最近几年间,日本列岛迎来了一股空前的“喵星人”热潮。且不说育猫人口增长的直观数据, 超市商场柜架上,各类与“喵星人”相关商品都被摆在显眼处,电视节目上名人嘉宾交流育猫心得也远超以往。以吸引宅男为目的的偶像少女团体如今也热衷装扮成性感俏皮的“猫女郎”招揽人气,网路社交圈年轻人各种“花式秀喵”也层出不穷,甚至连一贯庄严法肃的神社佛宇也要与时俱进沾沾“喵星人”的荣光。一些不明就里的中国网友甚至戏称“喵星人称霸日本指日可待”。
“猫猫经济学”的大行其道
根据日本宠物食品协会数据,2012~2016年日本宠物犬数量从1153万只持续下降到987万只,而同期对比宠物猫从2012年953万只增长到984万只。可以肯定,2017年日本宠物流通业长年的 “犬上猫下”格局将完成大逆转,“喵星人”消费经济持续上扬。
2011年,日本宠物猫市场规模约6750亿日元,关西大学经济学教授宫本胜浩预言可产生连带社会经济效应2.3万亿日元。时隔5年,虽未达到预计数字,但市场规模的确翻了一番,大约和中国游客在日旅行消费总额相当,为内需消费不足的日本经济增添了一抹另类亮色。因为“喵星人”热潮出现在2012年安倍晋三第二次执政上台之时,所以媒体报道套用他的“安倍经济学”称之为“猫猫经济学”。
“猫猫经济学”的源头是关西和歌山县一只寄身在小车站杂货店的名为“小玉”的雌性三花猫。2006年4月因线路亏损,该站台被迫改为无人值守站,为了安置无家可归的“小玉”,电铁公司社长灵机一动,索性委任“小玉”为车站站长,把售票亭也一并改成猫舍。2007年1月,“小玉”站长走马上任,通过广告宣传积累人气,从2007年1月日均700人观光客,到2012年增长至220万海内外游客,给当地带来11亿日元的有关收益,一度濒临废线的小铁路也因此起死回生。初代“小玉”在2015年6月因心脏衰竭去世,第二代“小玉站长”火速接任。今年4月29日,也就是初代“小玉”生日当天,12国谷歌搜索主页特意留给了这位大名鼎鼎的喵星人,“小玉”成为继阿童木、黑泽明日本第三位获此殊荣者。
“喵星人”热潮背后:社会思潮震荡的写实镜
大约20年前,日本宠物界还是“汪星人”当道的天下,其中2/5的犬主是50岁以上的悠闲银发一族。这些人养狗大多是因为儿女成年离家后需要填盈寂寞。而狗狗喜欢游逛,平常遛狗散步一定程度上还可以锻炼身心,充实社交。但是随着年老体衰加剧,这些银发老人居家的时间渐渐超过外游,遛狗反而成了力不从心的负担。

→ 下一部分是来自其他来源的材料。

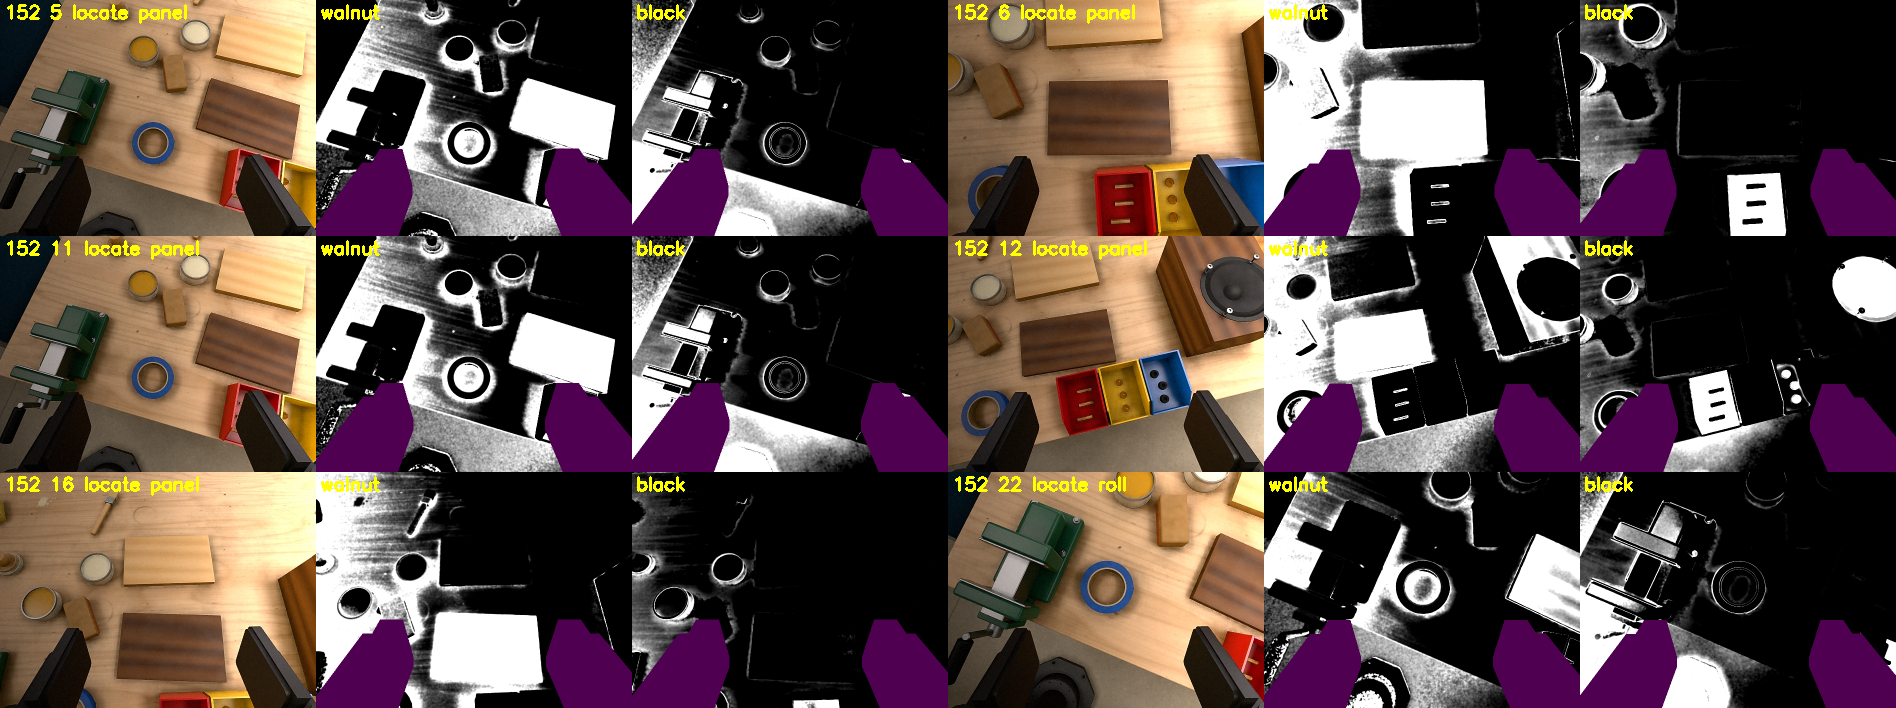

另外,对于养狗的另一主力都市中年阶层而言,狗狗的日常叫声是最大的困扰。特别是本世纪初,日本大都市圈土地资源供应紧张,自建住宅热情减退,相对廉价的公寓住宅开始兴旺。公寓入住者增多,随之带来的宠物饲养纠纷也逐渐增多。据2002年东京大阪与横滨三大都市环境局公报,市民对社区邻里宠物的投诉2.14万件,其中针对犬吠的最多,占13.2%。2005年,《环境噪音规制法》修正,对民区住宅和公共场所动物噪音和责任方进行界定,不但公寓不欢迎宠物犬,饮食店与酒旅店也可以底气十足地拒绝“汪星人”。而雪上加霜的是,新干线于2008年规定宠物同乘的标准是身长70cm以下,容箱加体重不超过10公斤。这基本把大中型犬类排除在外了。最后一点也很重要,养狗的支出相比养猫贵一倍多。2016年日本宠物保险公司Anicom调查显示,2016年日本平均每只宠物犬支出为34万日元,而宠物猫则只需要16万,如果算上手术药物额外费用,犬猫开销差距甚至是3倍。对收入不高的年轻人群来说,在选择宠物时会更多衡量这点。
基于以上种种原因,很多人会将宠物猫的得势归结于日本社会如今“老龄少子化”的状况,但这种解释实际仍未追根溯源。猫和狗最截然不同的特征是前者独来独往,骄纵孤高,没有等级观念,后者喜好群聚,忠诚顺从,懂得阶级之分,而这两种特征在人类社会中都有所映射。
纵观日本历史, “爱猫时代”并非只有当下。大约170年前的江户晚期到上世纪20世纪初,是“喵星人”上一个活跃的黄金期。当时,上至天皇下达庶民,养猫蔚然成风,即便明治开国后依然势头不减,像近代大文豪夏目漱石就是有名的爱猫家,不仅连续养过3只猫,其处女作《我是猫》更是堪称拟人小说金字塔顶端的作品。这部小说的主人公是只善于思考、至死也没有学会捕鼠的文化喵星人,这恰恰暗合猫猫身上 “骄纵孤高,特立独行” 的习性。而彼时的日本正处在东西文明思想大碰撞、学术和社会风气相对自由的时代,一部分社会学者将之拟称为“日本近代的猫型社会”。但接下来的大正、昭和时代画风突变,军国主义抬头,思想逐渐禁锢,当局一味向群众灌输 “忠君报国”,日本就此进入了“犬型社会”。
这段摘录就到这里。